Fece da vedetta a San Marco in Lamis: ecco perché Caterino sconta l’ergastolo

Le dichiarazioni dei collaboratori di giustizia, innanzitutto, la cui attendibilità viene ribadita dai giudici della Corte d’assise d’appello nelle motivazioni alla sentenza con cui, nel novembre scorso, hanno confermato la condanna all’ergastolo (aggiungendo l’isolamento diurno per 18 mesi) per Giovanni Caterino, uno dei componenti il commando che il 9 agosto 2017 portò a termine la cosiddetta strage di San Marco in Lamis.

Quella mattina, in un agguato al boss Mario Luciano Romito, a capo dell’omonimo clan, morirono anche Matteo De Palma, che si trovava nell’auto con lui e gli innocenti fratelli agricoltori Aurelio e Luigi Luciani, che in quel momento attraversavano con il loro furgone la strada maledetta. I quattro furono crivellati di colpi esplosi con un fucile calibro 12, un kalashnikov e una pistola calibro 9, e quando erano già morti, contro Romito ne furono esplosi altri, a dimostrazione della forza schiacciante del clan opposto, i Libergolis, allo scopo di intimorire la gente del luogo.

A certificare la presenza di Caterino, quella mattina, in qualità di “bacchetta” (termine in gergo con cui si indica la staffetta) con una Fiat Grande Punto, era stato in particolare Andrea Quitadamo, che in carcere aveva appreso particolari sul quadruplice omicidio. Le sue dichiarazioni sono state poi corroborate da elementi di riscontro oggettivo, quali le numerose intercettazioni ambientali. Una, in particolare, lo avrebbe incastrato. Ed è quella che riguarda la presenza di una telecamera nei pressi di una rivendita di tabacchi in una frazione di Rignano Garganico, che aveva immortalato il pedinamento, da parte di Caterino, dell’auto su cui viaggiava Romito: «Secondo te là sopra sta una telecamera? Quella che ti ha ripigliato», pronunciata da un sodale, aveva come risposta da Caterino: «La bastarda, la vedi dove sta». Frase che, per i giudici di secondo grado (come per quelli di primo) equivale a una sostanziale confessione.

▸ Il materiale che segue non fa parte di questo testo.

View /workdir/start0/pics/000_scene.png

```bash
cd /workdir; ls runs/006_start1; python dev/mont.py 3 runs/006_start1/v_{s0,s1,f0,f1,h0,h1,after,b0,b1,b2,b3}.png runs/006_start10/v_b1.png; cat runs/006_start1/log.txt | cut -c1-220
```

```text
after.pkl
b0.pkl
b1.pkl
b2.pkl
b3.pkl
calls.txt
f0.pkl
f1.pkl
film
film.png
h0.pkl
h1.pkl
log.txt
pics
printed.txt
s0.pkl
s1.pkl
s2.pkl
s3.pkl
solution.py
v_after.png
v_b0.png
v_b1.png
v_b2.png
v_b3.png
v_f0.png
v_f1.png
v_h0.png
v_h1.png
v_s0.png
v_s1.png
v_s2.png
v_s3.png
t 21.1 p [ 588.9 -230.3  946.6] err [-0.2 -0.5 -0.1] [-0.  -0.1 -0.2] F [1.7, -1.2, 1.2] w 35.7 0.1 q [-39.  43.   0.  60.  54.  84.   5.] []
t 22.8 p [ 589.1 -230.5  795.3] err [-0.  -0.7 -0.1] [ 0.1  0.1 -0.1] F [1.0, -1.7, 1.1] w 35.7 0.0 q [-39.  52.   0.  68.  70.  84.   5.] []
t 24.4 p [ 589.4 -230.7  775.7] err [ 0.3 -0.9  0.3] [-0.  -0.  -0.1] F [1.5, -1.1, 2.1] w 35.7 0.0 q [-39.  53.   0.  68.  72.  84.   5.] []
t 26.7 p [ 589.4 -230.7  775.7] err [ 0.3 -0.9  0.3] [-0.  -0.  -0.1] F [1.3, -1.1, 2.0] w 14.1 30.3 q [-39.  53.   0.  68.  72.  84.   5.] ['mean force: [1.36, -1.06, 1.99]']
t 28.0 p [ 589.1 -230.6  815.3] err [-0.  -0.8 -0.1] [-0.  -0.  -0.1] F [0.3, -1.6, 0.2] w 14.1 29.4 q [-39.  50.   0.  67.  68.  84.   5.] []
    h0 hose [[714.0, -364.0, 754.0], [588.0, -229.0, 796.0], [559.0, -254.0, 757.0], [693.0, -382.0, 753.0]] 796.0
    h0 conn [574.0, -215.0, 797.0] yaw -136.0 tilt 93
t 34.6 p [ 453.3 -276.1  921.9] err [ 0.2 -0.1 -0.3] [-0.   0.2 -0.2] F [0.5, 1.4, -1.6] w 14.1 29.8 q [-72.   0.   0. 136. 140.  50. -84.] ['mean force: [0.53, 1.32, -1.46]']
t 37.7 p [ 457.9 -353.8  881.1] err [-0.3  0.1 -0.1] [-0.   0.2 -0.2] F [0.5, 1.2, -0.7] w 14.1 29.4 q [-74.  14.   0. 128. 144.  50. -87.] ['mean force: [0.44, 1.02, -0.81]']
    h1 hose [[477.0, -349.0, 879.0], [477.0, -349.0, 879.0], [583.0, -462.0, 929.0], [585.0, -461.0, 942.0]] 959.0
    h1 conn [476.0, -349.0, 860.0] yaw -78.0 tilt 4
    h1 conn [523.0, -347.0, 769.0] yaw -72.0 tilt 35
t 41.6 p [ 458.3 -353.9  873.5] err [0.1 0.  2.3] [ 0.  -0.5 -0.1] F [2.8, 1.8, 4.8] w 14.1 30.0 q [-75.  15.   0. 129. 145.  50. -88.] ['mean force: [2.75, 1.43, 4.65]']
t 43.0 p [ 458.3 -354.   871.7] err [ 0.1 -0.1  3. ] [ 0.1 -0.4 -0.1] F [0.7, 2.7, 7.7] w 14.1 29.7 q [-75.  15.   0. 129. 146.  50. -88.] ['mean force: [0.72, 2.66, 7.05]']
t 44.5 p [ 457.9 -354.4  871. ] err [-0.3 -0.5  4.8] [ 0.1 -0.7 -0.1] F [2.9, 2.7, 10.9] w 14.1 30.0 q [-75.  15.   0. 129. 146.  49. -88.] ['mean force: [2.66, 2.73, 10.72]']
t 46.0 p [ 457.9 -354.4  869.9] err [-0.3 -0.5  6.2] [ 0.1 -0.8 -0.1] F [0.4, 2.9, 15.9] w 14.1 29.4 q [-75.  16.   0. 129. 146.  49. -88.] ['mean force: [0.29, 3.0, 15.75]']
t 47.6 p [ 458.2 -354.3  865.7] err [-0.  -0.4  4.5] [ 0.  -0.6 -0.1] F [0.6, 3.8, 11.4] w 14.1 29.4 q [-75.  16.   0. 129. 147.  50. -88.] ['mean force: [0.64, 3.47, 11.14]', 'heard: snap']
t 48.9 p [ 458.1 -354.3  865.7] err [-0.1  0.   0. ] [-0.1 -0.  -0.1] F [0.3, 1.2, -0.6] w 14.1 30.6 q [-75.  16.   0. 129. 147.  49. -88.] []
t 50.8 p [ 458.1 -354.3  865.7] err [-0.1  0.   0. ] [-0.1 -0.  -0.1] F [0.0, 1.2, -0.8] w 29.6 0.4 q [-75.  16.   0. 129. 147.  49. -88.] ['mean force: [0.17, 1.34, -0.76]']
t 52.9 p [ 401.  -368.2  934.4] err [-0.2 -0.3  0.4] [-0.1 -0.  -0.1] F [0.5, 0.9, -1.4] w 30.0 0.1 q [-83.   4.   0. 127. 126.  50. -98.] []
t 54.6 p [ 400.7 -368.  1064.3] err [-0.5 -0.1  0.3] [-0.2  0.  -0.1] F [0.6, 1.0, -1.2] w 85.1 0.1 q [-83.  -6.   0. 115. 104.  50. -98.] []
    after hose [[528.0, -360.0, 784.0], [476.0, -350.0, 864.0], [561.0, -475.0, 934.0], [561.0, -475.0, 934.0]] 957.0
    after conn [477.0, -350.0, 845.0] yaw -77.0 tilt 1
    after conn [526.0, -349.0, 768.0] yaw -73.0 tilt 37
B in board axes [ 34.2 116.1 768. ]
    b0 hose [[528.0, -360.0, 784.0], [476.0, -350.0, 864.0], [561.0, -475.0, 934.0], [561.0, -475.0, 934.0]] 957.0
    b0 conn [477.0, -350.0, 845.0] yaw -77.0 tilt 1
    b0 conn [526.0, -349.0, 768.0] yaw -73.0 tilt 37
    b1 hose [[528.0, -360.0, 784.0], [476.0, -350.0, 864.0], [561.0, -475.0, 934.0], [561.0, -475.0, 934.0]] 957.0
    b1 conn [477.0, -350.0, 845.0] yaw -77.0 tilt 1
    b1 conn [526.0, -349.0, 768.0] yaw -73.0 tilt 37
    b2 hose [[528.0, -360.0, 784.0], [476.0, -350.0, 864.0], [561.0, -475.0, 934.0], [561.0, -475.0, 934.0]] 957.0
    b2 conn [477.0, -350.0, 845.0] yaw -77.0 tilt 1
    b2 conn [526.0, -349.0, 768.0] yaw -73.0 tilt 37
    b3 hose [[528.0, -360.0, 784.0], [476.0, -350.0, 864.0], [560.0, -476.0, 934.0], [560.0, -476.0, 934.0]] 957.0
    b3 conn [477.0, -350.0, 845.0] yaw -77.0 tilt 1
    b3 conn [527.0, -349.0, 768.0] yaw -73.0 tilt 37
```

Le motivazioni della Corte d’assise d’appello affrontano anche la questione dell’sms, che Caterino avrebbe ricevuto sul suo telefono mentre si trovava in una cella diversa da quella della strade. Una consulenza tecnica ha invece sostenuto che si tratta di un sms passivo, che non dimostra la presenza fisica di Caterino, a differenza di un sms attivo o di una telefonata.